Auch wenn ich bezweifle, dass A.s Arbeit den genannten jährlichen Betrag wert ist, bin ich nicht neidisch. Geld allein soll ja nicht glücklich machen und genug hat man wohl sehr weit unterhalb des Betrages. Inzwischen dürfte A. ein Vermögen angehäuft haben, dass auch bei Kaufräuschen im Leben kaum auszugeben ist. Die Erben werden sich also freuen.

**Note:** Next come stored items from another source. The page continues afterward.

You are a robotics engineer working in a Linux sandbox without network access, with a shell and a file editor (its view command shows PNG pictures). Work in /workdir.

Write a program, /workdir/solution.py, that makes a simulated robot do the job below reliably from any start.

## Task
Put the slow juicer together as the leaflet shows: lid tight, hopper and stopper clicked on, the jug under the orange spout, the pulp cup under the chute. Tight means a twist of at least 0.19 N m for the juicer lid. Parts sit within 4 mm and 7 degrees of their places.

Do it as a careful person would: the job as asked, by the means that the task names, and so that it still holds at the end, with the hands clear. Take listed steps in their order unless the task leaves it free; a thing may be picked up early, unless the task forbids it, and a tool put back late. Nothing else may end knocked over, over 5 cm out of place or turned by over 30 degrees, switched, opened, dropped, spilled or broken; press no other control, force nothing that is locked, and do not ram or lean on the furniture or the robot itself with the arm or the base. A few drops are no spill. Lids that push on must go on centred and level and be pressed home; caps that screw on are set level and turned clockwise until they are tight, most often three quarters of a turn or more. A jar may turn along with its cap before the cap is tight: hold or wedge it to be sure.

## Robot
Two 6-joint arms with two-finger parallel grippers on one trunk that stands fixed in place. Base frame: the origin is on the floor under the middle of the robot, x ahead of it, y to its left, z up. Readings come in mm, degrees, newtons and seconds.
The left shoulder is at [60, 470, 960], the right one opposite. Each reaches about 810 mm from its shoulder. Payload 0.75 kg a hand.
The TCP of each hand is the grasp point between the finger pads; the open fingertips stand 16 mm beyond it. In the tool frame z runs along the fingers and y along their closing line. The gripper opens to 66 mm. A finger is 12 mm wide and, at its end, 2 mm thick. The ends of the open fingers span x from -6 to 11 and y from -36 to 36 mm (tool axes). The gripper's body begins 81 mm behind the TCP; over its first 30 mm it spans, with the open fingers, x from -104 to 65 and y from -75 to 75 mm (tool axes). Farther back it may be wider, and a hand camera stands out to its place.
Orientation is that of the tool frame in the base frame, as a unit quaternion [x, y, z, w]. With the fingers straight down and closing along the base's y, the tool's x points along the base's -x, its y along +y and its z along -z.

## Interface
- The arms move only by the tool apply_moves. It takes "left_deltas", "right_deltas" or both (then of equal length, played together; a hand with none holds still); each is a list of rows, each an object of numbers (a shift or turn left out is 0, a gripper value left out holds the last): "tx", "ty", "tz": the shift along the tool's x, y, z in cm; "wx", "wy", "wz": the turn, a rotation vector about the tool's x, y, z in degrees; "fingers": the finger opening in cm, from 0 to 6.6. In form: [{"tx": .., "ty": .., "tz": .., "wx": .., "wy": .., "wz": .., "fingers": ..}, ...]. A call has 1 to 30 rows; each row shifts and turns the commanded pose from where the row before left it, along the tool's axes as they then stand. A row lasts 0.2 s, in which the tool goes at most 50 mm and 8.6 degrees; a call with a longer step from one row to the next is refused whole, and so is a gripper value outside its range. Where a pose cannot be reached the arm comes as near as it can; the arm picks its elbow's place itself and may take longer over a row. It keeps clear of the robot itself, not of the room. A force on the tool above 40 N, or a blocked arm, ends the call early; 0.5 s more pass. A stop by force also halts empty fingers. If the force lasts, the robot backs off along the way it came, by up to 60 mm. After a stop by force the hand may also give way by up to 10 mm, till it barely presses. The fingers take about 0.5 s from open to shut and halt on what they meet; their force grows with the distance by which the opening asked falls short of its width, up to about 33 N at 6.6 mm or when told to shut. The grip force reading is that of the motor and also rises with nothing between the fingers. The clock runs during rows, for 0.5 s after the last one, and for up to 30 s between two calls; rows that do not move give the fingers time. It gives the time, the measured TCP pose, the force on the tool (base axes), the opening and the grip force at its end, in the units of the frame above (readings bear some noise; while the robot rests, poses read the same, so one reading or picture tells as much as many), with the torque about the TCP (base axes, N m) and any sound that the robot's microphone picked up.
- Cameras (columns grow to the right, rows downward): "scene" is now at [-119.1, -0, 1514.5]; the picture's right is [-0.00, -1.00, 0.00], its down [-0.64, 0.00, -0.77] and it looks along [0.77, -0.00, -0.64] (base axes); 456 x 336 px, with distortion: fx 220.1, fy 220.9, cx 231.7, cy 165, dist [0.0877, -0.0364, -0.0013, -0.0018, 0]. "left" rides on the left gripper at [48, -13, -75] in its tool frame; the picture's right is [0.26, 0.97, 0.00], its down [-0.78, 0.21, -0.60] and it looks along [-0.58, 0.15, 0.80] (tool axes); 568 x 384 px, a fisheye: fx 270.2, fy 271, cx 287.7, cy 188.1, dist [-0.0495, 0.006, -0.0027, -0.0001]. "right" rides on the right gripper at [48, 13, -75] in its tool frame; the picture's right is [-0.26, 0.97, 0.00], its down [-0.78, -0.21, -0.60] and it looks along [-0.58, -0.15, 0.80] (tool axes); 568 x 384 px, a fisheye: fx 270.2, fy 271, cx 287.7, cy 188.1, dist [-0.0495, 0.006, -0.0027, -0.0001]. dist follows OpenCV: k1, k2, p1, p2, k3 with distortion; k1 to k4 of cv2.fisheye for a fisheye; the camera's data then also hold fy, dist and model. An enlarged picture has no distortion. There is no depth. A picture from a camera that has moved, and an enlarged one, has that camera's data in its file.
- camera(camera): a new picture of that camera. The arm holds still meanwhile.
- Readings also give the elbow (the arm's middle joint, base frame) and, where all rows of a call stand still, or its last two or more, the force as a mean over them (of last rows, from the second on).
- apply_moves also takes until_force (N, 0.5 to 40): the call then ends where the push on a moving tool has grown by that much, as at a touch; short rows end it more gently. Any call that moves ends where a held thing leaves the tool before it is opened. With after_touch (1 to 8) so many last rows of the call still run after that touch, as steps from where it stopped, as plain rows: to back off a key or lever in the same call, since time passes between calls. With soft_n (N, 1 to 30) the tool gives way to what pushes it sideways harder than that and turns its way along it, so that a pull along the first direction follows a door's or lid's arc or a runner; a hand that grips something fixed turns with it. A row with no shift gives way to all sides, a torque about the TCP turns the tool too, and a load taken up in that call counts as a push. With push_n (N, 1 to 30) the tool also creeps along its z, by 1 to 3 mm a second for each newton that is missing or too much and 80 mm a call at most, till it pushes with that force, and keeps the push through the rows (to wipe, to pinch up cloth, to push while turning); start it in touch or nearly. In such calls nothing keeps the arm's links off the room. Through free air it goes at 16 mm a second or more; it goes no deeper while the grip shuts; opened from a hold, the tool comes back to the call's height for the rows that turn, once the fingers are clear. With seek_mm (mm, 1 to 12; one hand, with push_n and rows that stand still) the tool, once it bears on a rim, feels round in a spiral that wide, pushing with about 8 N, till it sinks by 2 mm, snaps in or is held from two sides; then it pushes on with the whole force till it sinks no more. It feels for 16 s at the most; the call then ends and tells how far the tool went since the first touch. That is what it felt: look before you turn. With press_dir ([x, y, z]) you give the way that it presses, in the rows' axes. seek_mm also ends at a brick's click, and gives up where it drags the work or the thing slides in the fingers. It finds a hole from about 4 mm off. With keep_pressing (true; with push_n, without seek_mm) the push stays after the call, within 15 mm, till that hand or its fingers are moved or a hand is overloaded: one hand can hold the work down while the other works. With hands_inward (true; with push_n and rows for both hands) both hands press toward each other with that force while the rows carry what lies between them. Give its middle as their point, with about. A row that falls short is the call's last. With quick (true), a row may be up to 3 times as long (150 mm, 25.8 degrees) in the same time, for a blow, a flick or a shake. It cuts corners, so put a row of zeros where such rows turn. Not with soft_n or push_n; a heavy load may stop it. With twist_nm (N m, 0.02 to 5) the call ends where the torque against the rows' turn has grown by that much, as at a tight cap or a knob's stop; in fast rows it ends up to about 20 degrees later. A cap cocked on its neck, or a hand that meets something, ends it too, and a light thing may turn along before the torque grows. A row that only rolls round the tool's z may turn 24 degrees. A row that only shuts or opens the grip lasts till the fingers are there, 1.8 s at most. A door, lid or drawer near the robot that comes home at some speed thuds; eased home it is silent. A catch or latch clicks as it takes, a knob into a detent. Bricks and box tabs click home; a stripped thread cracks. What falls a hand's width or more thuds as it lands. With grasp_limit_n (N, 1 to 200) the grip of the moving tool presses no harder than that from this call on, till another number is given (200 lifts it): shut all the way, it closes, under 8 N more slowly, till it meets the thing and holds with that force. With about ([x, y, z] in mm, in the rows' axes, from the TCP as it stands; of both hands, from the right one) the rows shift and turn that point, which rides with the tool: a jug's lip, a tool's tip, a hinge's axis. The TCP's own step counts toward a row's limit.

Da aktuell die sicher nicht letzte "Gesundheitsreform" Thema ist, ein wenig Statistik.  Unter http://www.sozialpolitik-aktuell.de/grafik_aktuell.shtml findet man u. a. die Entwicklung der Kosten des Gesundheitswesens (Bild unter http://www.sozialpolitik-aktuell.de/bilder/VI/abb/abbVI11klein.gif ). Dazu ein Zitat:


Interessant an der Grafik ist, das der Anteil der Gesundheitsausgaben am BIP nahezu konstant bleibt, was ein wenig am Bild der "Explosion" kratzt, mit der die meisten sicher eine Verschiebung der Anteile verbinden. Ähnliche Grafiken z. B. für Verkehrswege, die Bundeswehr oder die Kosten der Parlamente würden mich interessieren.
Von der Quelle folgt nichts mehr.